O Max Schmidt de meu livro é um jovem alemão que está fugindo do nazismo e que embarca para o Brasil. O navio em que viaja, um velho cargueiro, transporta também animais de um zoológico. Há um naufrágio, criminoso, mas Max salva-se em um escaler. E de repente sobe a bordo um sobrevivente inesperado e ameaçador: um jaguar. Começa então a segunda parte da novela, que tem como título O jaguar no escaler.

Esta, a idéia que motivou Martel. O seu personagem, Piscine Molitor Patel, Pi, é um menino hindu cujo pai é dono de um zoológico. A família emigra para o Canadá, levando os animais a bordo. Há, na segunda parte do livro, um naufrágio (que depois será considerado criminoso). Pi salva-se. No mesmo barco estão um tigre de Bengala, um orangotango e uma zebra. O tigre liquida os três e Pi fica à deriva com o felino por mais de duzentos dias.

Ou seja: a premissa é a mesma.

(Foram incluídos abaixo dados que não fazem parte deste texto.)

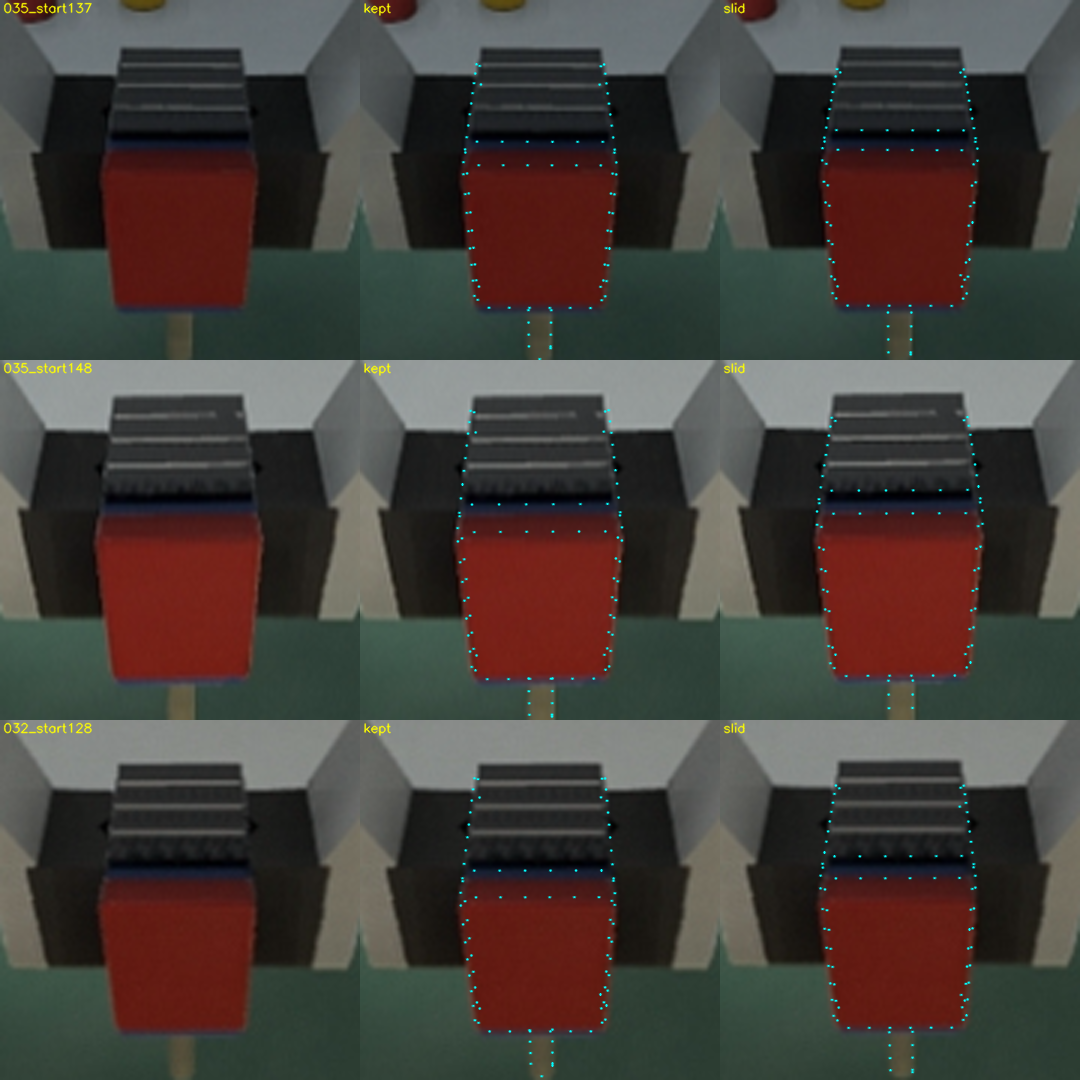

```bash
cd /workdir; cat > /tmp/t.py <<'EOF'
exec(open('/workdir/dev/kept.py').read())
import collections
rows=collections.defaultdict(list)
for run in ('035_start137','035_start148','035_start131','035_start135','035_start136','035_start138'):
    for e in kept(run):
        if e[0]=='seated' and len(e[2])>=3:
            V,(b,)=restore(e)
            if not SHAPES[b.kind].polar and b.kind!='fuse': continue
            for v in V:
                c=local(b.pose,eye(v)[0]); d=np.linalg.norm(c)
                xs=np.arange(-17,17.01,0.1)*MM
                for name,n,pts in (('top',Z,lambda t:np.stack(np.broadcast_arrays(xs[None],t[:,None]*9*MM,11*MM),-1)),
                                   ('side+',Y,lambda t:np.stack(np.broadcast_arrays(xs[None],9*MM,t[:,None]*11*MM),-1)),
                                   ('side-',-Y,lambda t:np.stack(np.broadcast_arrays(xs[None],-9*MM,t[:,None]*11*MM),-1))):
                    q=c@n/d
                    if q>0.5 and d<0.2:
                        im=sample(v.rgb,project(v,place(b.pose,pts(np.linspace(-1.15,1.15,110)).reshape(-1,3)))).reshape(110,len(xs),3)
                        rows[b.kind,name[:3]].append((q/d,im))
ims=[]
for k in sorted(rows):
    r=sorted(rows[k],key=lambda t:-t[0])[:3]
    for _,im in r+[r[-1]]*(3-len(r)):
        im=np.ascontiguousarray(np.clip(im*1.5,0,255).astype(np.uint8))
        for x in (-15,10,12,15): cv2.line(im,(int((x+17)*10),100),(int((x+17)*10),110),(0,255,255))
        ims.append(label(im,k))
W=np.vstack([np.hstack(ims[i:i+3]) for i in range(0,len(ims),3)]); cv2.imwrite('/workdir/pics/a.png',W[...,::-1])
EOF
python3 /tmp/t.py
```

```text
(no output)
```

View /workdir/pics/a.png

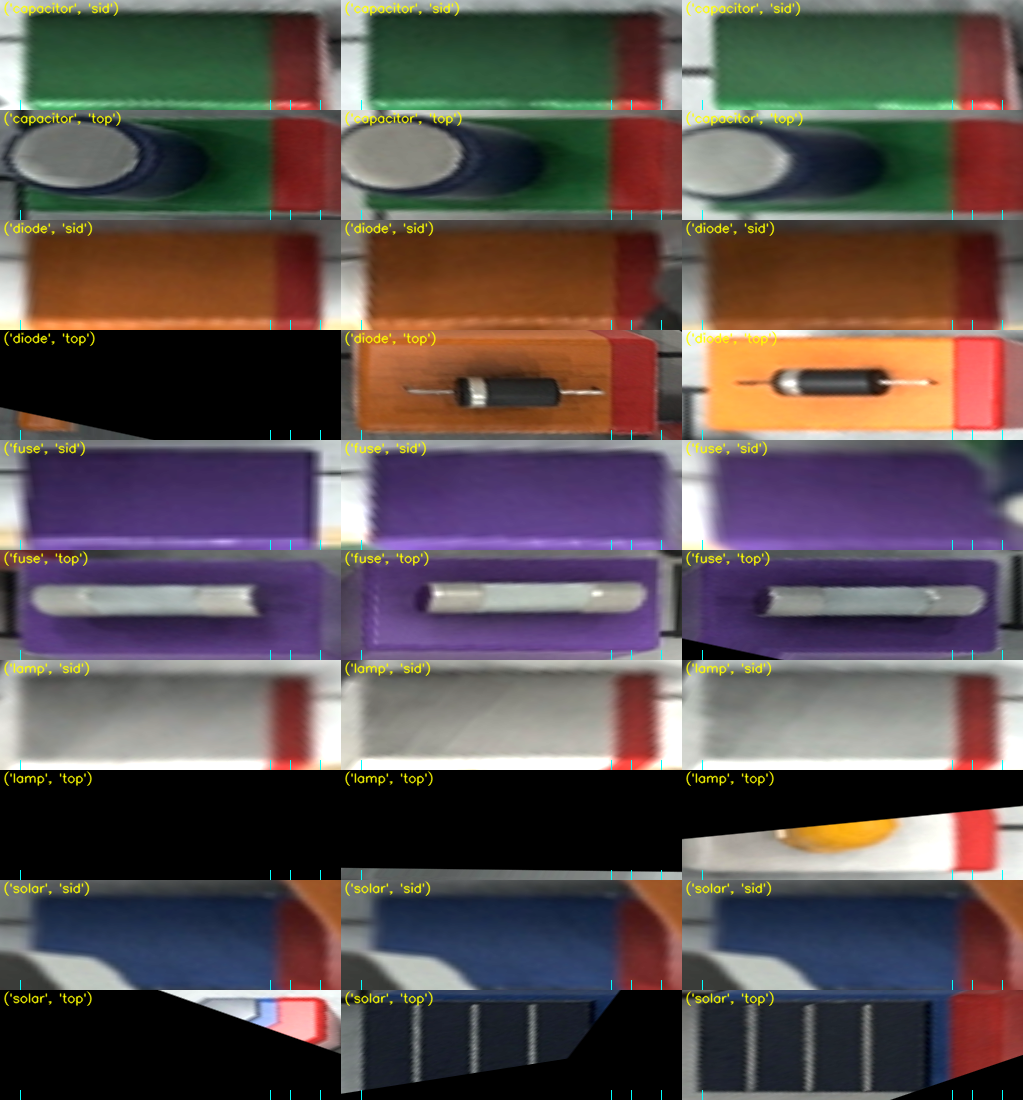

Um garoto, um naufrágio, um bote e um felino vida loka.

Deixando de lado todo esse papo de plágio (afinal, se o livro canadense não é lá original em tudo, ele tem seus méritos e acabou escrevendo uma bela história), o roteiro adaptado chega de fininho, mas tem concorrentes bem fortes. Deve ficar com Argo.

POSSÍVEIS & PROVÁVEIS SPOILERS ABAIXO

Em resumo, Pi mereceu as indicações recebidas e a meu ver tem chance real de sair com algumas-várias estatuetas. Mas o maior feito do filme é, de fato, a reflexão, a delicadeza, a sutileza que alcança como cinema. A busca por Deus retratada de maneira simples e acessível a todos.

O comentário final que abre espaço a tantas interpretações. A animalização do ser humano, como por vezes nos comportamos como os mais primitivos animais. A fé constante, encontrada em detalhes. Mas principalmente, a escolha. A escolha em acreditar ou não.

Pi é, no fim das contas, um Calvin e Haroldo sênior.

***

Merece ser visto, merece (e deve!) ser visto em 3D.

É, provavelmente, o meu favorito entre os concorrentes desse ano. É um filme que me fez pensar, que me fez sentir e me fez vibrar. Um filme que me fez lembrar no que eu acredito. E você? No que você escolhe acreditar?